Launceston Airport, Tasmania. (C) Jacob Sjöman. jacob@sjomanart.com

The drive from the airport was just over an hour, taking us through deep forests and rolling hills before we arrived to Barnbougle Golf Resort, which consists of two courses — The Dunes and Lost Farm — a lodge, two restaurants, a sports bar and a spa. Unfortunately, it was pitch black outside and we couldn’t see much of the two courses on our arrival. I would like to add that both Johan and I were extremely excited about visiting this golf mecca. We later enjoyed a tasty dinner at the Barnbougle Lost Farm Restaurant before we called it a day.

The locals at Barnbougle Dunes. (C) Jacob Sjöman. jacob@sjomanart.com

The next day, we woke up early and got out to The Dunes Course as very first guests out. Well, to be quite honest, we weren’t actually the first out. There were a few locals — Wallabies, lots of them — already out on the course. The natural landscape at Barnbougle is fantastic and my cameras almost overheated with the photo opportunities. After two intense hours of recording videos and producing photos both from ground, we headed back to Lost Farm for a wonderful breakfast (and view). After our breakfast, it was time to try our luck.

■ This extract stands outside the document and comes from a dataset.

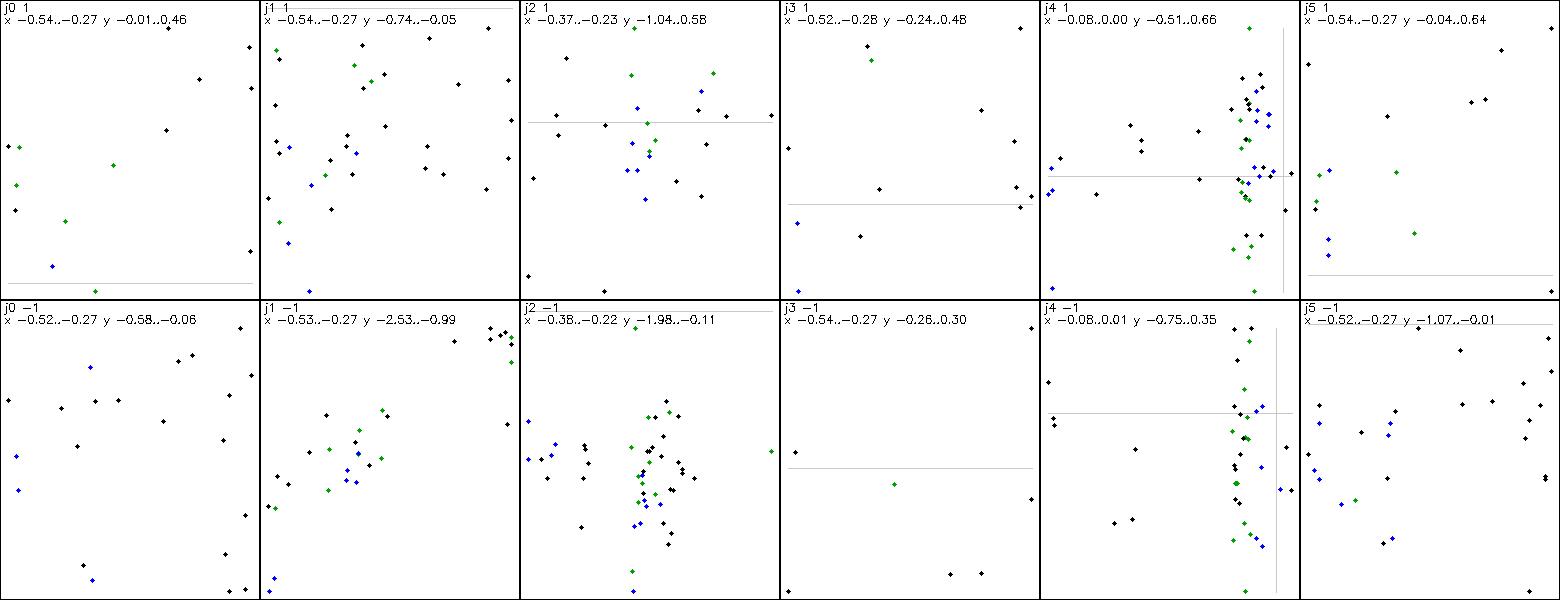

“Tom’s Little Devil.” Hole No.7 at Barnbougle Dunes. (C) Jacob Sjöman. jacob@sjomanart.com

Before describing our experience playing the courses, I would like to mention about Richard Sattler, a potato farmer and owner of Barnbougle. In the early 2000’s, Richard was introduced to U.S. golfing visionary Mike Keiser, who had heard about his amazing stretch of farmland in Tasmania and came down to visit. Mike convinced Richard that Barnbougle (which at that stage was a potato farm and still grows potatoes and raises cattle today) might be perfect for creating a top quality golf course.

After an introduction to well renowned golf architect Tom Doak and the formation of a partnership with former Australian golf pro and golf architect Mike Clayton, the development of the Barnbougle Dunes Course commenced.

The walk between the 4th and 5th holes. (C) Jacob Sjöman. jacob@sjomanart.com

Featuring large bunkers dotted between fun rolling fairways shaped from the coastal dunes, Barnbougle Dunes offers the golfer some tough challenges, in particular on the first nine. This is indeed a course that will entertain all kinds of golfers.

After our round, we looked back at some fantastic highlights such as playing the iconic 7th hole, a short par-3 called ”Tom’s Little Devil,” as well as the beautiful par-4 15th. We were just two big walking smiles sitting there in the restaurant to be honest. Lets also not forget one of the biggest (and deepest) bunkers I’ve seen at the 4th hole. The name of the bunker is “Jaws.” Good times!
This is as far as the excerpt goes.